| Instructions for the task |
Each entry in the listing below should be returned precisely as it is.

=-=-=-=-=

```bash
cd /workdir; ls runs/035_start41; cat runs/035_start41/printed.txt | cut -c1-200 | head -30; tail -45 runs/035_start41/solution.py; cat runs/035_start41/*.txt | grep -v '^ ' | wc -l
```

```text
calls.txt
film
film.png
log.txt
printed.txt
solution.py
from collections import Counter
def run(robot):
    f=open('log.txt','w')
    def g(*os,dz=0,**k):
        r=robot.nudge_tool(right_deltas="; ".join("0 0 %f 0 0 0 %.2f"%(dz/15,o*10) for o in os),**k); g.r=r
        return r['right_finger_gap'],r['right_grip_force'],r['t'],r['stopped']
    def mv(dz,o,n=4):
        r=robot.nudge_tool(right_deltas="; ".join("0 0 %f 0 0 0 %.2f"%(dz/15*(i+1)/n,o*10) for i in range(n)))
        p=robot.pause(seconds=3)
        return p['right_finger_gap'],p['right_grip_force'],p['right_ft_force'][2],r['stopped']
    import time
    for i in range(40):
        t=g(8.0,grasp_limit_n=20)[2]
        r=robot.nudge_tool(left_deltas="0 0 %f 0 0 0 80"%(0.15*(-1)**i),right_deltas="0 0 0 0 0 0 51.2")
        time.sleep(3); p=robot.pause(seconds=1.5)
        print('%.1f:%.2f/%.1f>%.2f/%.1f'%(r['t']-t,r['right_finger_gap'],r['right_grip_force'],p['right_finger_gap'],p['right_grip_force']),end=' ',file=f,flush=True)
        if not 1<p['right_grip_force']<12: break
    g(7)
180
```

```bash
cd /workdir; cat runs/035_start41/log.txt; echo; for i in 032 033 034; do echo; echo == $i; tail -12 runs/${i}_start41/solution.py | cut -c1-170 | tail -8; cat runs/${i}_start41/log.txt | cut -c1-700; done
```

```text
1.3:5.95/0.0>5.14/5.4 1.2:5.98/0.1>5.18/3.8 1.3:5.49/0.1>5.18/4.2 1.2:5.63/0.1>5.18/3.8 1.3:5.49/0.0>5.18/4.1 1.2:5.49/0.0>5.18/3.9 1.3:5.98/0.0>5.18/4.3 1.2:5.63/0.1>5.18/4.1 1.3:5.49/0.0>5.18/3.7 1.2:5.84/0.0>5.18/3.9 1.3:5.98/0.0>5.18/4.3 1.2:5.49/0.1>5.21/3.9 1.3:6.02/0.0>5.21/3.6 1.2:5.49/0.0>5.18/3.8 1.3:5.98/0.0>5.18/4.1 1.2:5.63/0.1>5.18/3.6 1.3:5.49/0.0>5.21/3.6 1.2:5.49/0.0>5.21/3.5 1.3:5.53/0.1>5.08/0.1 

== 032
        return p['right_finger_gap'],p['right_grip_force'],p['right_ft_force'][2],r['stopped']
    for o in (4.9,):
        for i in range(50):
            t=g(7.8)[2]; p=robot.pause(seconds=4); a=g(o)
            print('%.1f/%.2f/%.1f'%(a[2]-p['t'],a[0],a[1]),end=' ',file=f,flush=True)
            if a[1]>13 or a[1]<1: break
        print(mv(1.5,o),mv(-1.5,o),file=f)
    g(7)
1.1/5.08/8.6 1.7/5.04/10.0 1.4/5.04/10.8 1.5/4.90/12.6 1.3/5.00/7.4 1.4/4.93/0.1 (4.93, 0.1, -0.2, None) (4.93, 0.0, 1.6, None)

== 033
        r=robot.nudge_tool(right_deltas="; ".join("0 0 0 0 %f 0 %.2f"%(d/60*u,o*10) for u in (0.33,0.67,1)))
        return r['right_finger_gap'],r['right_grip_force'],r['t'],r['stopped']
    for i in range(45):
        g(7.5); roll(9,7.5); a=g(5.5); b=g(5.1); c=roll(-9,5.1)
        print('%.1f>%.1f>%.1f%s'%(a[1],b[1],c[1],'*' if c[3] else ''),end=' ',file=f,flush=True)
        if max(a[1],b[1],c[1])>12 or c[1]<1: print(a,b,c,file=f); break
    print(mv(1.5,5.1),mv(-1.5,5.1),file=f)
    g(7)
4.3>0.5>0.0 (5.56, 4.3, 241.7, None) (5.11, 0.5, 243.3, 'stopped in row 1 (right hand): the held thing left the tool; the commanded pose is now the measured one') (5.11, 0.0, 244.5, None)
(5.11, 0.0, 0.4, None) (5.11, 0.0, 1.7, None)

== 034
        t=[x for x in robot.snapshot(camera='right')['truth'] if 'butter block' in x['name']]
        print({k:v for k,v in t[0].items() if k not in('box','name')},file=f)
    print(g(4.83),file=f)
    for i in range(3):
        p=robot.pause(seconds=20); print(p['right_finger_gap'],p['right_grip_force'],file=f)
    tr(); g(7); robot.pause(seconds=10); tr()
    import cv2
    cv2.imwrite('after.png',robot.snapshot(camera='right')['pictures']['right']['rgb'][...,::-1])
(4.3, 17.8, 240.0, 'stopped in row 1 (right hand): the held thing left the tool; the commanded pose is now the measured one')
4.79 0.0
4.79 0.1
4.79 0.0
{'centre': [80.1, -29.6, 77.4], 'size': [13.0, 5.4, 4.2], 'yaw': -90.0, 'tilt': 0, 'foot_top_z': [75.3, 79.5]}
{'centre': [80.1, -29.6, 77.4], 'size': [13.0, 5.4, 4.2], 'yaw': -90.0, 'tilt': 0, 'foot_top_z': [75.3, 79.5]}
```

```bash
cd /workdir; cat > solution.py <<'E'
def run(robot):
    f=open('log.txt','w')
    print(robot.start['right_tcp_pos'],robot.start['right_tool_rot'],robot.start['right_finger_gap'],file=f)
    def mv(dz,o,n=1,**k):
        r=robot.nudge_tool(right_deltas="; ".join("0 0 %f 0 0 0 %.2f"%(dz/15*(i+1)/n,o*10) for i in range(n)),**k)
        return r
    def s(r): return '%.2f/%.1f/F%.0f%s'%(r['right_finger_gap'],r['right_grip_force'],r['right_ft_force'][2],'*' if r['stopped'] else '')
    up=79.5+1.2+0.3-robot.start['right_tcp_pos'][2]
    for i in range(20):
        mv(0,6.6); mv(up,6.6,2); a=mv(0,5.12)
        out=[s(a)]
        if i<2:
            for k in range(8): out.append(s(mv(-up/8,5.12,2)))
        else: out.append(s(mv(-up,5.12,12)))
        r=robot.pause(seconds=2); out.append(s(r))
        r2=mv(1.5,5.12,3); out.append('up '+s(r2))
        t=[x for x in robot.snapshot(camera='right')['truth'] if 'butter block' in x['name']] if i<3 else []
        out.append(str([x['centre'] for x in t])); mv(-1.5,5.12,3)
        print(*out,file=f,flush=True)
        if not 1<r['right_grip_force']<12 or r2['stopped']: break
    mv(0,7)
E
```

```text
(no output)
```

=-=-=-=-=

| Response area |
```bash
cd /workdir; ls runs/035_start41; cat runs/035_start41/printed.txt | cut -c1-200 | head -30; tail -45 runs/035_start41/solution.py; cat runs/035_start41/*.txt | grep -v '^ ' | wc -l
```

```text
calls.txt
film
film.png
log.txt
printed.txt
solution.py
from collections import Counter
def run(robot):
    f=open('log.txt','w')
    def g(*os,dz=0,**k):
        r=robot.nudge_tool(right_deltas="; ".join("0 0 %f 0 0 0 %.2f"%(dz/15,o*10) for o in os),**k); g.r=r
        return r['right_finger_gap'],r['right_grip_force'],r['t'],r['stopped']
    def mv(dz,o,n=4):
        r=robot.nudge_tool(right_deltas="; ".join("0 0 %f 0 0 0 %.2f"%(dz/15*(i+1)/n,o*10) for i in range(n)))
        p=robot.pause(seconds=3)
        return p['right_finger_gap'],p['right_grip_force'],p['right_ft_force'][2],r['stopped']
    import time
    for i in range(40):
        t=g(8.0,grasp_limit_n=20)[2]
        r=robot.nudge_tool(left_deltas="0 0 %f 0 0 0 80"%(0.15*(-1)**i),right_deltas="0 0 0 0 0 0 51.2")
        time.sleep(3); p=robot.pause(seconds=1.5)
        print('%.1f:%.2f/%.1f>%.2f/%.1f'%(r['t']-t,r['right_finger_gap'],r['right_grip_force'],p['right_finger_gap'],p['right_grip_force']),end=' ',file=f,flush=True)
        if not 1<p['right_grip_force']<12: break
    g(7)
180
```

```bash
cd /workdir; cat runs/035_start41/log.txt; echo; for i in 032 033 034; do echo; echo == $i; tail -12 runs/${i}_start41/solution.py | cut -c1-170 | tail -8; cat runs/${i}_start41/log.txt | cut -c1-700; done
```

```text
1.3:5.95/0.0>5.14/5.4 1.2:5.98/0.1>5.18/3.8 1.3:5.49/0.1>5.18/4.2 1.2:5.63/0.1>5.18/3.8 1.3:5.49/0.0>5.18/4.1 1.2:5.49/0.0>5.18/3.9 1.3:5.98/0.0>5.18/4.3 1.2:5.63/0.1>5.18/4.1 1.3:5.49/0.0>5.18/3.7 1.2:5.84/0.0>5.18/3.9 1.3:5.98/0.0>5.18/4.3 1.2:5.49/0.1>5.21/3.9 1.3:6.02/0.0>5.21/3.6 1.2:5.49/0.0>5.18/3.8 1.3:5.98/0.0>5.18/4.1 1.2:5.63/0.1>5.18/3.6 1.3:5.49/0.0>5.21/3.6 1.2:5.49/0.0>5.21/3.5 1.3:5.53/0.1>5.08/0.1 

== 032
        return p['right_finger_gap'],p['right_grip_force'],p['right_ft_force'][2],r['stopped']
    for o in (4.9,):
        for i in range(50):
            t=g(7.8)[2]; p=robot.pause(seconds=4); a=g(o)
            print('%.1f/%.2f/%.1f'%(a[2]-p['t'],a[0],a[1]),end=' ',file=f,flush=True)
            if a[1]>13 or a[1]<1: break
        print(mv(1.5,o),mv(-1.5,o),file=f)
    g(7)
1.1/5.08/8.6 1.7/5.04/10.0 1.4/5.04/10.8 1.5/4.90/12.6 1.3/5.00/7.4 1.4/4.93/0.1 (4.93, 0.1, -0.2, None) (4.93, 0.0, 1.6, None)

== 033
        r=robot.nudge_tool(right_deltas="; ".join("0 0 0 0 %f 0 %.2f"%(d/60*u,o*10) for u in (0.33,0.67,1)))
        return r['right_finger_gap'],r['right_grip_force'],r['t'],r['stopped']
    for i in range(45):
        g(7.5); roll(9,7.5); a=g(5.5); b=g(5.1); c=roll(-9,5.1)
        print('%.1f>%.1f>%.1f%s'%(a[1],b[1],c[1],'*' if c[3] else ''),end=' ',file=f,flush=True)
        if max(a[1],b[1],c[1])>12 or c[1]<1: print(a,b,c,file=f); break
    print(mv(1.5,5.1),mv(-1.5,5.1),file=f)
    g(7)
4.3>0.5>0.0 (5.56, 4.3, 241.7, None) (5.11, 0.5, 243.3, 'stopped in row 1 (right hand): the held thing left the tool; the commanded pose is now the measured one') (5.11, 0.0, 244.5, None)
(5.11, 0.0, 0.4, None) (5.11, 0.0, 1.7, None)

== 034
        t=[x for x in robot.snapshot(camera='right')['truth'] if 'butter block' in x['name']]
        print({k:v for k,v in t[0].items() if k not in('box','name')},file=f)
    print(g(4.83),file=f)
    for i in range(3):
        p=robot.pause(seconds=20); print(p['right_finger_gap'],p['right_grip_force'],file=f)
    tr(); g(7); robot.pause(seconds=10); tr()
    import cv2
    cv2.imwrite('after.png',robot.snapshot(camera='right')['pictures']['right']['rgb'][...,::-1])
(4.3, 17.8, 240.0, 'stopped in row 1 (right hand): the held thing left the tool; the commanded pose is now the measured one')
4.79 0.0
4.79 0.1
4.79 0.0
{'centre': [80.1, -29.6, 77.4], 'size': [13.0, 5.4, 4.2], 'yaw': -90.0, 'tilt': 0, 'foot_top_z': [75.3, 79.5]}
{'centre': [80.1, -29.6, 77.4], 'size': [13.0, 5.4, 4.2], 'yaw': -90.0, 'tilt': 0, 'foot_top_z': [75.3, 79.5]}
```

```bash
cd /workdir; cat > solution.py <<'E'
def run(robot):
    f=open('log.txt','w')
    print(robot.start['right_tcp_pos'],robot.start['right_tool_rot'],robot.start['right_finger_gap'],file=f)
    def mv(dz,o,n=1,**k):
        r=robot.nudge_tool(right_deltas="; ".join("0 0 %f 0 0 0 %.2f"%(dz/15*(i+1)/n,o*10) for i in range(n)),**k)
        return r
    def s(r): return '%.2f/%.1f/F%.0f%s'%(r['right_finger_gap'],r['right_grip_force'],r['right_ft_force'][2],'*' if r['stopped'] else '')
    up=79.5+1.2+0.3-robot.start['right_tcp_pos'][2]
    for i in range(20):
        mv(0,6.6); mv(up,6.6,2); a=mv(0,5.12)
        out=[s(a)]
        if i<2:
            for k in range(8): out.append(s(mv(-up/8,5.12,2)))
        else: out.append(s(mv(-up,5.12,12)))
        r=robot.pause(seconds=2); out.append(s(r))
        r2=mv(1.5,5.12,3); out.append('up '+s(r2))
        t=[x for x in robot.snapshot(camera='right')['truth'] if 'butter block' in x['name']] if i<3 else []
        out.append(str([x['centre'] for x in t])); mv(-1.5,5.12,3)
        print(*out,file=f,flush=True)
        if not 1<r['right_grip_force']<12 or r2['stopped']: break
    mv(0,7)
E
```

```text
(no output)
```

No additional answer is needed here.